American writer (1943–2025)

Paulette Kay Jiles (also known as Paulette K. Jiles, Paulette Jiles-Johnson; April 4, 1943 – July 8, 2025) was an American poet, memoirist and novelist.

== Background ==
Paulette Kay Jiles was born in 1943 in Salem, Missouri. She attended college at the University of Missouri–Kansas City, graduating in 1968 with a major in Romance Languages. Jiles moved to Toronto, Canada in 1969, where she worked for the Canadian Broadcasting Corporation and, subsequently, helped set up native-language FM radio stations with indigenous peoples in the far north of Ontario and Quebec for the next 10 years. In the process, she learned the Ojibwe language
spoken by the Anishinaabeg peoples in Ontario and elsewhere.

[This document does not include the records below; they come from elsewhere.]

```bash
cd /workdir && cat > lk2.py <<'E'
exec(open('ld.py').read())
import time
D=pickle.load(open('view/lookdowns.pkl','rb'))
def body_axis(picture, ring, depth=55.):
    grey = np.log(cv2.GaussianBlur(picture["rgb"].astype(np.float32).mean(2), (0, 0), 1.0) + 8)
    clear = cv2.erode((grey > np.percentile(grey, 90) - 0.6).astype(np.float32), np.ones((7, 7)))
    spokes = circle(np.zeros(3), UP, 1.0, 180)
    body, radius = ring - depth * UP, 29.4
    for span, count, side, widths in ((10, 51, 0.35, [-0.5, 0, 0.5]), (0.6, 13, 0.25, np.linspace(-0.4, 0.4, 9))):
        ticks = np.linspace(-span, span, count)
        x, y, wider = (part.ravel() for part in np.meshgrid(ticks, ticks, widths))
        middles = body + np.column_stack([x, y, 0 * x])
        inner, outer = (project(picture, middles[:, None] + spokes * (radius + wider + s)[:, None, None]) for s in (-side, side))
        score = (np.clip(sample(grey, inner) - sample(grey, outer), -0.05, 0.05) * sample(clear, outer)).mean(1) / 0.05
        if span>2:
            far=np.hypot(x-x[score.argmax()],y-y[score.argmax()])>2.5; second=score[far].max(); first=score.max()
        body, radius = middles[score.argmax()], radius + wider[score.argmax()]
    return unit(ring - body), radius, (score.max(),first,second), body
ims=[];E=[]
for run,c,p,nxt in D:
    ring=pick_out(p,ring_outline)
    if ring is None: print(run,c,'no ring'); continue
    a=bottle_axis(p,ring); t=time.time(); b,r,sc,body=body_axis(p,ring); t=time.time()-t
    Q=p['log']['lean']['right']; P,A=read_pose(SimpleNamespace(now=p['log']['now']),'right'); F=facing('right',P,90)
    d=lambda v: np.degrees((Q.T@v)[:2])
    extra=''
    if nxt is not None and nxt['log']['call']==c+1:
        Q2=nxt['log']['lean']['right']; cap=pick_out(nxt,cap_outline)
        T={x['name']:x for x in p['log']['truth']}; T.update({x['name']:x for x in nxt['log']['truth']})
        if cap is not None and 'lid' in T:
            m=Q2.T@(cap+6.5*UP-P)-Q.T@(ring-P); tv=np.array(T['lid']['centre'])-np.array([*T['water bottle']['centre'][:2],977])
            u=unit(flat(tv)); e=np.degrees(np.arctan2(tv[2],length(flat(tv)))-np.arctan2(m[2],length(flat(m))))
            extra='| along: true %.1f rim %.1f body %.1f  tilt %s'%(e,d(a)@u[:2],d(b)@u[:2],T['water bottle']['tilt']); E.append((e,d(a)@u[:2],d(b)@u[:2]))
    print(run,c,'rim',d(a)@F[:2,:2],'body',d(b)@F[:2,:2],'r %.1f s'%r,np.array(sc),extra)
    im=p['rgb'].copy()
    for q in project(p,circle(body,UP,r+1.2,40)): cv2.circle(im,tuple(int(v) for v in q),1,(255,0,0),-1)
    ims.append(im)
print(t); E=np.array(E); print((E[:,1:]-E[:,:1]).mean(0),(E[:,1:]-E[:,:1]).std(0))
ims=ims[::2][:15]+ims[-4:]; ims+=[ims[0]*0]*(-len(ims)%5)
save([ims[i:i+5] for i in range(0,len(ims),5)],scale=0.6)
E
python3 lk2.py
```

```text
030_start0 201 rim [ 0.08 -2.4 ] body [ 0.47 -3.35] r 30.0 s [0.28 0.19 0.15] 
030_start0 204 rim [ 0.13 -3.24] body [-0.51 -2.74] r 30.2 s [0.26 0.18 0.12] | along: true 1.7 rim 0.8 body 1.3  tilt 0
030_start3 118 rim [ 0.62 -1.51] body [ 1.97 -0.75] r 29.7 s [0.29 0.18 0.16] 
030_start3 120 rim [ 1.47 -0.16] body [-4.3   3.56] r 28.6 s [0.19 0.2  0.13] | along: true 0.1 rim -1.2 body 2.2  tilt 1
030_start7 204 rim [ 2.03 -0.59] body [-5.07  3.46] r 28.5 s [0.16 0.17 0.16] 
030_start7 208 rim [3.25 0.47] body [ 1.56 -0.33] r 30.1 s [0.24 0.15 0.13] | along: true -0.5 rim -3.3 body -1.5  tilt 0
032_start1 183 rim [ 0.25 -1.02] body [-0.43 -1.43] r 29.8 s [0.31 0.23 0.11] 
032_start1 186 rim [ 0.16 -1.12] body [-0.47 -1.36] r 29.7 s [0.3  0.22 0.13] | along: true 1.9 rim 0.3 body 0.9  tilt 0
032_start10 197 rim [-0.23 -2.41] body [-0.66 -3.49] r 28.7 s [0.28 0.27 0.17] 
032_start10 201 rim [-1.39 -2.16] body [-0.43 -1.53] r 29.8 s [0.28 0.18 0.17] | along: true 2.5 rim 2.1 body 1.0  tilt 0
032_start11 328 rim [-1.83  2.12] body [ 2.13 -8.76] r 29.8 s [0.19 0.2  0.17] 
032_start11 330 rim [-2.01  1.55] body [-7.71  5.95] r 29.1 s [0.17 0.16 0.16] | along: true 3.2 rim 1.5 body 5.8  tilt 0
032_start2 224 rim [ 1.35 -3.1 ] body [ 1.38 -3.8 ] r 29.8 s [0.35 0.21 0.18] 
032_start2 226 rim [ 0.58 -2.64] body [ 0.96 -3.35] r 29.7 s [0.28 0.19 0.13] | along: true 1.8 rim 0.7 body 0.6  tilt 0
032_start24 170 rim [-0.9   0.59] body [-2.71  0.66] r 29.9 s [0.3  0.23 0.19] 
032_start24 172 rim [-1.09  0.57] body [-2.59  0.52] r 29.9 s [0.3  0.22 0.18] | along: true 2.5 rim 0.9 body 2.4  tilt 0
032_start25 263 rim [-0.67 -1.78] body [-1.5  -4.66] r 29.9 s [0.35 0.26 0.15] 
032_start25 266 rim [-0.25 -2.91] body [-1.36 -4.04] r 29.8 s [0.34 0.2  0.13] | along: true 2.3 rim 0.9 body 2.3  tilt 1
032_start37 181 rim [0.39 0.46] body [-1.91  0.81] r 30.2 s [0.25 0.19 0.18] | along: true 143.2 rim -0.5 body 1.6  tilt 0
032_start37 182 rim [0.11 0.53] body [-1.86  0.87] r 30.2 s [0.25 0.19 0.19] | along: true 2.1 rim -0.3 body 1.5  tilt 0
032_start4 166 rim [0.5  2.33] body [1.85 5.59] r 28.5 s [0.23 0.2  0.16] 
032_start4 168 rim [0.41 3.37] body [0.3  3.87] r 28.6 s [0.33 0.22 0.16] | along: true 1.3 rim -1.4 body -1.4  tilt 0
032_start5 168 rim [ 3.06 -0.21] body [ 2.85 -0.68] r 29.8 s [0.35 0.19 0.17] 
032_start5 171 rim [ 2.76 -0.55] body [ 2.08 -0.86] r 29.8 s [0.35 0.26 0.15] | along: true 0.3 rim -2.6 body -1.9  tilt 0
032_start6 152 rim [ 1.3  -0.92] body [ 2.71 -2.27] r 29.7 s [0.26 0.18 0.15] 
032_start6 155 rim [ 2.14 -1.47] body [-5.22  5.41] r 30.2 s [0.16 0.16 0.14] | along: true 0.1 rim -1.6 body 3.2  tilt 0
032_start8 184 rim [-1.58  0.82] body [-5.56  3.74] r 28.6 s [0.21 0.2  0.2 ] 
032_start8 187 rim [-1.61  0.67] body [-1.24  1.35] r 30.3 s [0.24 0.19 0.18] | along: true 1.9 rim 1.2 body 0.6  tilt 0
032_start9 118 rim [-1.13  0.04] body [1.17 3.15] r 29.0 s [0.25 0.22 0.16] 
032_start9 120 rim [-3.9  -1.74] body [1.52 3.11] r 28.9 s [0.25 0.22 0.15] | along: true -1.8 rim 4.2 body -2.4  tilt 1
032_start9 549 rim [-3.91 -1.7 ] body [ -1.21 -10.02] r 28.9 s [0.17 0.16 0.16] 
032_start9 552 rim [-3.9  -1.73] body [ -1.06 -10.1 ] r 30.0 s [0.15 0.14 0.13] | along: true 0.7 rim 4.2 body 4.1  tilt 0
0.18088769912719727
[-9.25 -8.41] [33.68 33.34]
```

After marrying Jim Johnson, she moved with him to San Antonio in 1991. After several years of travel, including living in Mexico, the couple resettled in San Antonio in 1995, buying a house in the historical district. After her divorce in 2003, Jiles lived on a 36-acre (14.6 ha) ranch near Utopia, Texas, about 80 miles (128 km) west of San Antonio.

In June 2025, Jiles announced that she had been diagnosed with non-alcoholic fatty liver disease. She died at a San Antonio hospital on July 8, 2025, at the age of 82.

== Writing career ==
Her 2016 novel News of the World was a finalist for the National Book Award for Fiction.

==Selected bibliography==

- Waterloo Express (1973)
- Celestial Navigation (1984, winner of the 1984 Governor General's Award for English Poetry, the Pat Lowther Award, and the Gerald Lampert Award)
- The Golden Hawks (Where We Live) (1985)
- Sitting in the Club Car Drinking Rum and Karma Kola (1986, nominated for the Ethel Wilson Fiction Prize)
- The Late Great Human Road Show (1986, nominated for the Books in Canada First Novel Award)
- The Jesse James Poems (1988)
- Blackwater (1988)
- Song to the Rising Sun (1989)
- Cousins (1992)
- Flying Lesson: Selected Poems (1995)
- North Spirit: Sojourns Among the Cree and Ojibway Nations and Their Star Maps (1995)
- Enemy Women (2002, winner of the Rogers Writers' Trust Fiction Prize)
- Stormy Weather (2007)
- The Color of Lightning (2009)
- Lighthouse Island (2013)
- News of the World (2016)
- Simon the Fiddler (2020)
- Chenneville: A Novel of Murder, Loss, and Vengeance (2023)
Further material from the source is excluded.